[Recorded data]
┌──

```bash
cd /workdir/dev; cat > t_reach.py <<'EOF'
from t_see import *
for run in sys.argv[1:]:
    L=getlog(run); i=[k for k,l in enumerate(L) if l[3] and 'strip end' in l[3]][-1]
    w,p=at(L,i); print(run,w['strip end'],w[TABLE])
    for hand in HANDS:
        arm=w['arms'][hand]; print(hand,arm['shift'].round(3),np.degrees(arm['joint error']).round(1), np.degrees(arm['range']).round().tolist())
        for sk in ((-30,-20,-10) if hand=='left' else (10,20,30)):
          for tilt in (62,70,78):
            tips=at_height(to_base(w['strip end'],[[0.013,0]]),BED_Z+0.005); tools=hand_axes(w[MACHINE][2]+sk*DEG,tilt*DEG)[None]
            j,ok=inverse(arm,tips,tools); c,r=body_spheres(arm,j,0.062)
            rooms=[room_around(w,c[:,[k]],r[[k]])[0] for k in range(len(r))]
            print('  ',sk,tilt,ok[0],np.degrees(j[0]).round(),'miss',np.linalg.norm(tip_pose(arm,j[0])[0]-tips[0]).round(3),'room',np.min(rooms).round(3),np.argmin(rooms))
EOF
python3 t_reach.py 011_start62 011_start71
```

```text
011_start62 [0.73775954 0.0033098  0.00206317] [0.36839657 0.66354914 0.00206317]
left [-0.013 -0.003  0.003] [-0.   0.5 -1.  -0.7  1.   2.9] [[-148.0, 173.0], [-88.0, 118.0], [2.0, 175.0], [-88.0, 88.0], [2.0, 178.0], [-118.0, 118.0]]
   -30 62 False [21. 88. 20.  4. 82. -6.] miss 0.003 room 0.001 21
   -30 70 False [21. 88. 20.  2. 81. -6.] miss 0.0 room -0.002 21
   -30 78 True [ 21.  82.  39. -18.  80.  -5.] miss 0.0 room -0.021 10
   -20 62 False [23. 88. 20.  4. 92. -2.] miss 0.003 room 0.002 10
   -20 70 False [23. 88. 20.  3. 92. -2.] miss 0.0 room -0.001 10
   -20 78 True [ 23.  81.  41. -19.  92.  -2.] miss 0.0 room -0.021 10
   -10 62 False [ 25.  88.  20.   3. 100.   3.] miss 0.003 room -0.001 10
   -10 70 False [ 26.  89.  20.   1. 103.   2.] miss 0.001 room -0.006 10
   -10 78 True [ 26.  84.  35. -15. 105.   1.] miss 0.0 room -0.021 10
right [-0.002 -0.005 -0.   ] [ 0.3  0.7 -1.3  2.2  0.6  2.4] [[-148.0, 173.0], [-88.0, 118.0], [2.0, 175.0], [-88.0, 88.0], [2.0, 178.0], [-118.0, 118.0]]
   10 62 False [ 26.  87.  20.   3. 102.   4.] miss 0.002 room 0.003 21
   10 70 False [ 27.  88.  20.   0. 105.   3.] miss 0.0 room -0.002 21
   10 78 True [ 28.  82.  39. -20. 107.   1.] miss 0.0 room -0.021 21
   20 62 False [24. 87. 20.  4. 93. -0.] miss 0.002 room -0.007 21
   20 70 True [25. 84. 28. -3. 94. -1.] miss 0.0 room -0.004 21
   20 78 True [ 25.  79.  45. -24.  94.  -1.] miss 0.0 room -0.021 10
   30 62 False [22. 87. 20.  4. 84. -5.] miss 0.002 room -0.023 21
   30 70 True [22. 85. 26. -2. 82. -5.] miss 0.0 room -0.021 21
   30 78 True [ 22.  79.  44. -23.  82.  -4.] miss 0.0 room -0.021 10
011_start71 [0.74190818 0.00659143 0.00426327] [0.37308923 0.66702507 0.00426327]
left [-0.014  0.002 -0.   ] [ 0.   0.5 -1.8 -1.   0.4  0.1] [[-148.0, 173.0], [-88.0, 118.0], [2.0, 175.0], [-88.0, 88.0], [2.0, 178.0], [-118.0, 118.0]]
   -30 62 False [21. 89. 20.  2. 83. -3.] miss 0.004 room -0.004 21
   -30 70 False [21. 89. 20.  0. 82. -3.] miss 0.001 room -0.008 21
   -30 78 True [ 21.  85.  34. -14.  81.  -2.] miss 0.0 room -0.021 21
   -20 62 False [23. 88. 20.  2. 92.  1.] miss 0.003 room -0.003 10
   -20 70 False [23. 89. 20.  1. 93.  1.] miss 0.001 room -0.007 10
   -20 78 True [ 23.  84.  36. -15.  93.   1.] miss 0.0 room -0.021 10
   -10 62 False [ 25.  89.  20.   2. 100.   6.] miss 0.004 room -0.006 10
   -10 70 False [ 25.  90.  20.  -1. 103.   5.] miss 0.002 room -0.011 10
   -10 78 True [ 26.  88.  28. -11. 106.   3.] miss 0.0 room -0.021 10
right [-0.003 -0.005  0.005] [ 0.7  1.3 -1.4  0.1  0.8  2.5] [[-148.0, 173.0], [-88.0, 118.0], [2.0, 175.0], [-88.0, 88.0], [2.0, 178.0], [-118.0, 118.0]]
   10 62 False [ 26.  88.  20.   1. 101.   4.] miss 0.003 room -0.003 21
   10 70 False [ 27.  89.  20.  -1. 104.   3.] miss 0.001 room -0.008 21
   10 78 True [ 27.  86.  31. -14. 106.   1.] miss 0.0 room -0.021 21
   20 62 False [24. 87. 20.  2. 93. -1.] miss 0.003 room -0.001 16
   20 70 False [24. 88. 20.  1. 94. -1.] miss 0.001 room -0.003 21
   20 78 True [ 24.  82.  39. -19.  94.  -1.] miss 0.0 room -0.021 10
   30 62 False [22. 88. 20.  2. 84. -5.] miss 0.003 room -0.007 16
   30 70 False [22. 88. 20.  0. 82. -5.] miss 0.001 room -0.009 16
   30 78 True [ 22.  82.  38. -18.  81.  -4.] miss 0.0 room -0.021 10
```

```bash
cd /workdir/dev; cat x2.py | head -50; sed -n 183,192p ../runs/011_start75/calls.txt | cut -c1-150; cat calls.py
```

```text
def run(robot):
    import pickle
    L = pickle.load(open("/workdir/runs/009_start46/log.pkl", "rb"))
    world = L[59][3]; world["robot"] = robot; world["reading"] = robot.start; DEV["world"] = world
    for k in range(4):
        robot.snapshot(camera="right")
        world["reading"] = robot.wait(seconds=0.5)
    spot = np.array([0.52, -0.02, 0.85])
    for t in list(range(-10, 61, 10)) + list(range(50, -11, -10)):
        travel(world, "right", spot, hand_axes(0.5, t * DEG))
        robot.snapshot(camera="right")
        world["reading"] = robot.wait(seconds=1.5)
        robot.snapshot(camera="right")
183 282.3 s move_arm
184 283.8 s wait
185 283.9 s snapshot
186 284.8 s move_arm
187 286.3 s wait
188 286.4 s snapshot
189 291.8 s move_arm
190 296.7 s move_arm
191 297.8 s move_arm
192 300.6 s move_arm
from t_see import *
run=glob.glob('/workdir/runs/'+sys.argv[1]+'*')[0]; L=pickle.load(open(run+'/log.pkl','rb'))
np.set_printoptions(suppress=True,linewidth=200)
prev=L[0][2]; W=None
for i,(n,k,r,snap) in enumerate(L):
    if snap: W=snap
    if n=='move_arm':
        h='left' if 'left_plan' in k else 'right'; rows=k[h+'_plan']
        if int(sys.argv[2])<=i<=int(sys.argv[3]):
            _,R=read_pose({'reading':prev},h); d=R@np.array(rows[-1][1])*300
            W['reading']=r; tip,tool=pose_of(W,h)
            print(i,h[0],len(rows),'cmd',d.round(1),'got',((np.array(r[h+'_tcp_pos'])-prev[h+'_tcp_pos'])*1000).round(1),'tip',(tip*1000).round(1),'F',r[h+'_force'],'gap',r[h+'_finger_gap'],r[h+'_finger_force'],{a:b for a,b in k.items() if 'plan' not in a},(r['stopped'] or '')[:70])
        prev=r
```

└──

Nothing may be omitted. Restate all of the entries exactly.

```bash
cd /workdir/dev; cat > t_reach.py <<'EOF'
from t_see import *
for run in sys.argv[1:]:
    L=getlog(run); i=[k for k,l in enumerate(L) if l[3] and 'strip end' in l[3]][-1]
    w,p=at(L,i); print(run,w['strip end'],w[TABLE])
    for hand in HANDS:
        arm=w['arms'][hand]; print(hand,arm['shift'].round(3),np.degrees(arm['joint error']).round(1), np.degrees(arm['range']).round().tolist())
        for sk in ((-30,-20,-10) if hand=='left' else (10,20,30)):
          for tilt in (62,70,78):
            tips=at_height(to_base(w['strip end'],[[0.013,0]]),BED_Z+0.005); tools=hand_axes(w[MACHINE][2]+sk*DEG,tilt*DEG)[None]
            j,ok=inverse(arm,tips,tools); c,r=body_spheres(arm,j,0.062)
            rooms=[room_around(w,c[:,[k]],r[[k]])[0] for k in range(len(r))]
            print('  ',sk,tilt,ok[0],np.degrees(j[0]).round(),'miss',np.linalg.norm(tip_pose(arm,j[0])[0]-tips[0]).round(3),'room',np.min(rooms).round(3),np.argmin(rooms))
EOF
python3 t_reach.py 011_start62 011_start71
```

```text
011_start62 [0.73775954 0.0033098  0.00206317] [0.36839657 0.66354914 0.00206317]
left [-0.013 -0.003  0.003] [-0.   0.5 -1.  -0.7  1.   2.9] [[-148.0, 173.0], [-88.0, 118.0], [2.0, 175.0], [-88.0, 88.0], [2.0, 178.0], [-118.0, 118.0]]
   -30 62 False [21. 88. 20.  4. 82. -6.] miss 0.003 room 0.001 21
   -30 70 False [21. 88. 20.  2. 81. -6.] miss 0.0 room -0.002 21
   -30 78 True [ 21.  82.  39. -18.  80.  -5.] miss 0.0 room -0.021 10
   -20 62 False [23. 88. 20.  4. 92. -2.] miss 0.003 room 0.002 10
   -20 70 False [23. 88. 20.  3. 92. -2.] miss 0.0 room -0.001 10
   -20 78 True [ 23.  81.  41. -19.  92.  -2.] miss 0.0 room -0.021 10
   -10 62 False [ 25.  88.  20.   3. 100.   3.] miss 0.003 room -0.001 10
   -10 70 False [ 26.  89.  20.   1. 103.   2.] miss 0.001 room -0.006 10
   -10 78 True [ 26.  84.  35. -15. 105.   1.] miss 0.0 room -0.021 10
right [-0.002 -0.005 -0.   ] [ 0.3  0.7 -1.3  2.2  0.6  2.4] [[-148.0, 173.0], [-88.0, 118.0], [2.0, 175.0], [-88.0, 88.0], [2.0, 178.0], [-118.0, 118.0]]
   10 62 False [ 26.  87.  20.   3. 102.   4.] miss 0.002 room 0.003 21
   10 70 False [ 27.  88.  20.   0. 105.   3.] miss 0.0 room -0.002 21
   10 78 True [ 28.  82.  39. -20. 107.   1.] miss 0.0 room -0.021 21
   20 62 False [24. 87. 20.  4. 93. -0.] miss 0.002 room -0.007 21
   20 70 True [25. 84. 28. -3. 94. -1.] miss 0.0 room -0.004 21
   20 78 True [ 25.  79.  45. -24.  94.  -1.] miss 0.0 room -0.021 10
   30 62 False [22. 87. 20.  4. 84. -5.] miss 0.002 room -0.023 21
   30 70 True [22. 85. 26. -2. 82. -5.] miss 0.0 room -0.021 21
   30 78 True [ 22.  79.  44. -23.  82.  -4.] miss 0.0 room -0.021 10
011_start71 [0.74190818 0.00659143 0.00426327] [0.37308923 0.66702507 0.00426327]
left [-0.014  0.002 -0.   ] [ 0.   0.5 -1.8 -1.   0.4  0.1] [[-148.0, 173.0], [-88.0, 118.0], [2.0, 175.0], [-88.0, 88.0], [2.0, 178.0], [-118.0, 118.0]]
   -30 62 False [21. 89. 20.  2. 83. -3.] miss 0.004 room -0.004 21
   -30 70 False [21. 89. 20.  0. 82. -3.] miss 0.001 room -0.008 21
   -30 78 True [ 21.  85.  34. -14.  81.  -2.] miss 0.0 room -0.021 21
   -20 62 False [23. 88. 20.  2. 92.  1.] miss 0.003 room -0.003 10
   -20 70 False [23. 89. 20.  1. 93.  1.] miss 0.001 room -0.007 10
   -20 78 True [ 23.  84.  36. -15.  93.   1.] miss 0.0 room -0.021 10
   -10 62 False [ 25.  89.  20.   2. 100.   6.] miss 0.004 room -0.006 10
   -10 70 False [ 25.  90.  20.  -1. 103.   5.] miss 0.002 room -0.011 10
   -10 78 True [ 26.  88.  28. -11. 106.   3.] miss 0.0 room -0.021 10
right [-0.003 -0.005  0.005] [ 0.7  1.3 -1.4  0.1  0.8  2.5] [[-148.0, 173.0], [-88.0, 118.0], [2.0, 175.0], [-88.0, 88.0], [2.0, 178.0], [-118.0, 118.0]]
   10 62 False [ 26.  88.  20.   1. 101.   4.] miss 0.003 room -0.003 21
   10 70 False [ 27.  89.  20.  -1. 104.   3.] miss 0.001 room -0.008 21
   10 78 True [ 27.  86.  31. -14. 106.   1.] miss 0.0 room -0.021 21
   20 62 False [24. 87. 20.  2. 93. -1.] miss 0.003 room -0.001 16
   20 70 False [24. 88. 20.  1. 94. -1.] miss 0.001 room -0.003 21
   20 78 True [ 24.  82.  39. -19.  94.  -1.] miss 0.0 room -0.021 10
   30 62 False [22. 88. 20.  2. 84. -5.] miss 0.003 room -0.007 16
   30 70 False [22. 88. 20.  0. 82. -5.] miss 0.001 room -0.009 16
   30 78 True [ 22.  82.  38. -18.  81.  -4.] miss 0.0 room -0.021 10
```

```bash
cd /workdir/dev; cat x2.py | head -50; sed -n 183,192p ../runs/011_start75/calls.txt | cut -c1-150; cat calls.py
```

```text
def run(robot):
    import pickle
    L = pickle.load(open("/workdir/runs/009_start46/log.pkl", "rb"))
    world = L[59][3]; world["robot"] = robot; world["reading"] = robot.start; DEV["world"] = world
    for k in range(4):
        robot.snapshot(camera="right")
        world["reading"] = robot.wait(seconds=0.5)
    spot = np.array([0.52, -0.02, 0.85])
    for t in list(range(-10, 61, 10)) + list(range(50, -11, -10)):
        travel(world, "right", spot, hand_axes(0.5, t * DEG))
        robot.snapshot(camera="right")
        world["reading"] = robot.wait(seconds=1.5)
        robot.snapshot(camera="right")
183 282.3 s move_arm
184 283.8 s wait
185 283.9 s snapshot
186 284.8 s move_arm
187 286.3 s wait
188 286.4 s snapshot
189 291.8 s move_arm
190 296.7 s move_arm
191 297.8 s move_arm
192 300.6 s move_arm
from t_see import *
run=glob.glob('/workdir/runs/'+sys.argv[1]+'*')[0]; L=pickle.load(open(run+'/log.pkl','rb'))
np.set_printoptions(suppress=True,linewidth=200)
prev=L[0][2]; W=None
for i,(n,k,r,snap) in enumerate(L):
    if snap: W=snap
    if n=='move_arm':
        h='left' if 'left_plan' in k else 'right'; rows=k[h+'_plan']
        if int(sys.argv[2])<=i<=int(sys.argv[3]):
            _,R=read_pose({'reading':prev},h); d=R@np.array(rows[-1][1])*300
            W['reading']=r; tip,tool=pose_of(W,h)
            print(i,h[0],len(rows),'cmd',d.round(1),'got',((np.array(r[h+'_tcp_pos'])-prev[h+'_tcp_pos'])*1000).round(1),'tip',(tip*1000).round(1),'F',r[h+'_force'],'gap',r[h+'_finger_gap'],r[h+'_finger_force'],{a:b for a,b in k.items() if 'plan' not in a},(r['stopped'] or '')[:70])
        prev=r
```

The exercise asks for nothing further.